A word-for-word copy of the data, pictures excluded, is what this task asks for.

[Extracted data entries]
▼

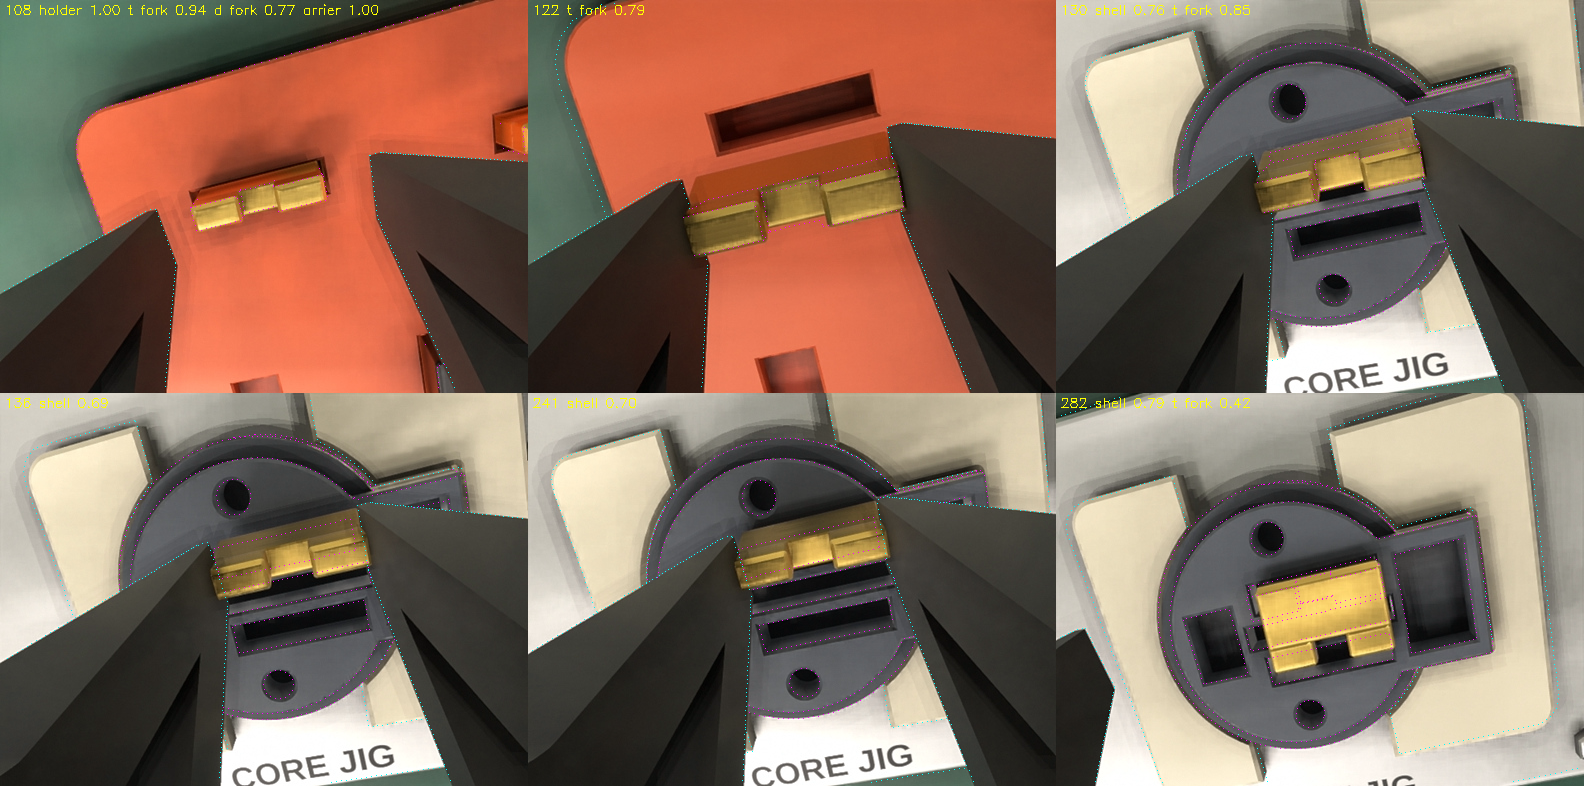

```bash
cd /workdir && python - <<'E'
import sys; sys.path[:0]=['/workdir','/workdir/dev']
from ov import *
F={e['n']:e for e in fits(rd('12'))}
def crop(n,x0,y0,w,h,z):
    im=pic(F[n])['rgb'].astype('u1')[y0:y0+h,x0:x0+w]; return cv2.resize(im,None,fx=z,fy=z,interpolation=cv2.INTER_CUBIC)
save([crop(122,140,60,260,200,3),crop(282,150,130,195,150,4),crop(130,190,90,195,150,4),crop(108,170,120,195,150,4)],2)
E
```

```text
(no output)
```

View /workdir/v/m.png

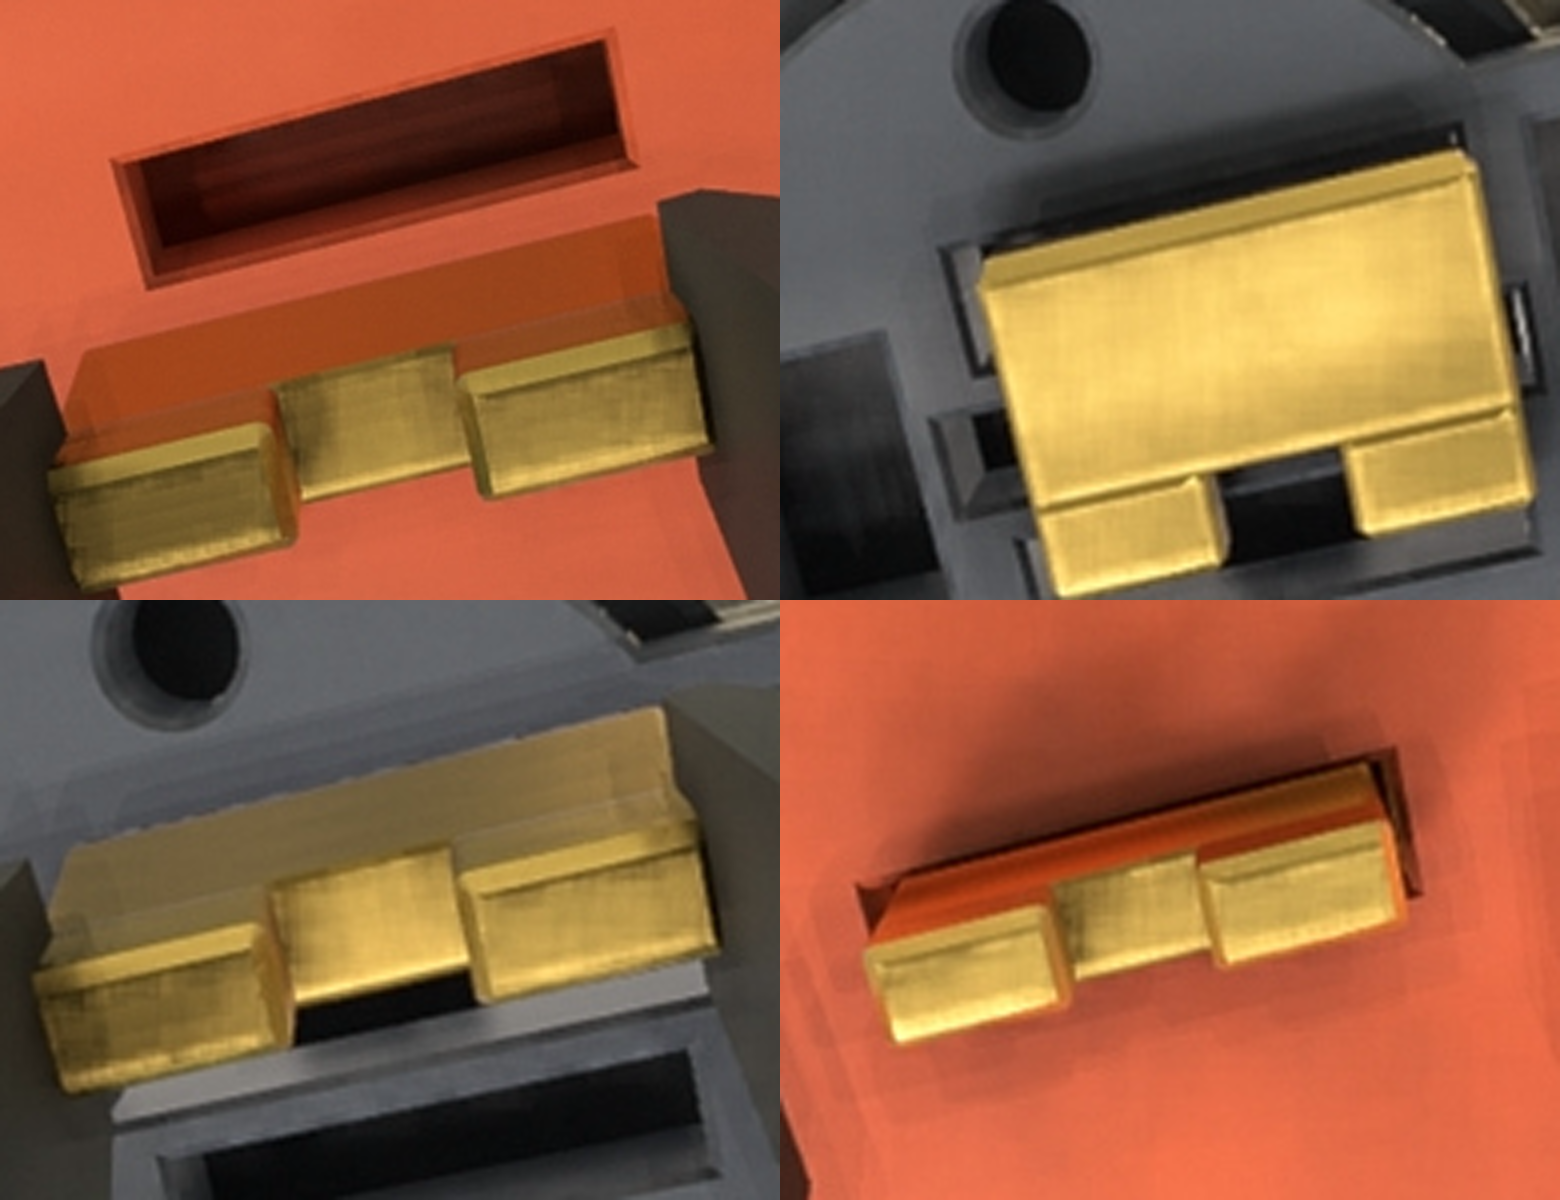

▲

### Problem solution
```bash
cd /workdir && python - <<'E'
import sys; sys.path[:0]=['/workdir','/workdir/dev']
from ov import *
F={e['n']:e for e in fits(rd('12'))}
def crop(n,x0,y0,w,h,z):
    im=pic(F[n])['rgb'].astype('u1')[y0:y0+h,x0:x0+w]; return cv2.resize(im,None,fx=z,fy=z,interpolation=cv2.INTER_CUBIC)
save([crop(122,140,60,260,200,3),crop(282,150,130,195,150,4),crop(130,190,90,195,150,4),crop(108,170,120,195,150,4)],2)
E
```

```text
(no output)
```

View /workdir/v/m.png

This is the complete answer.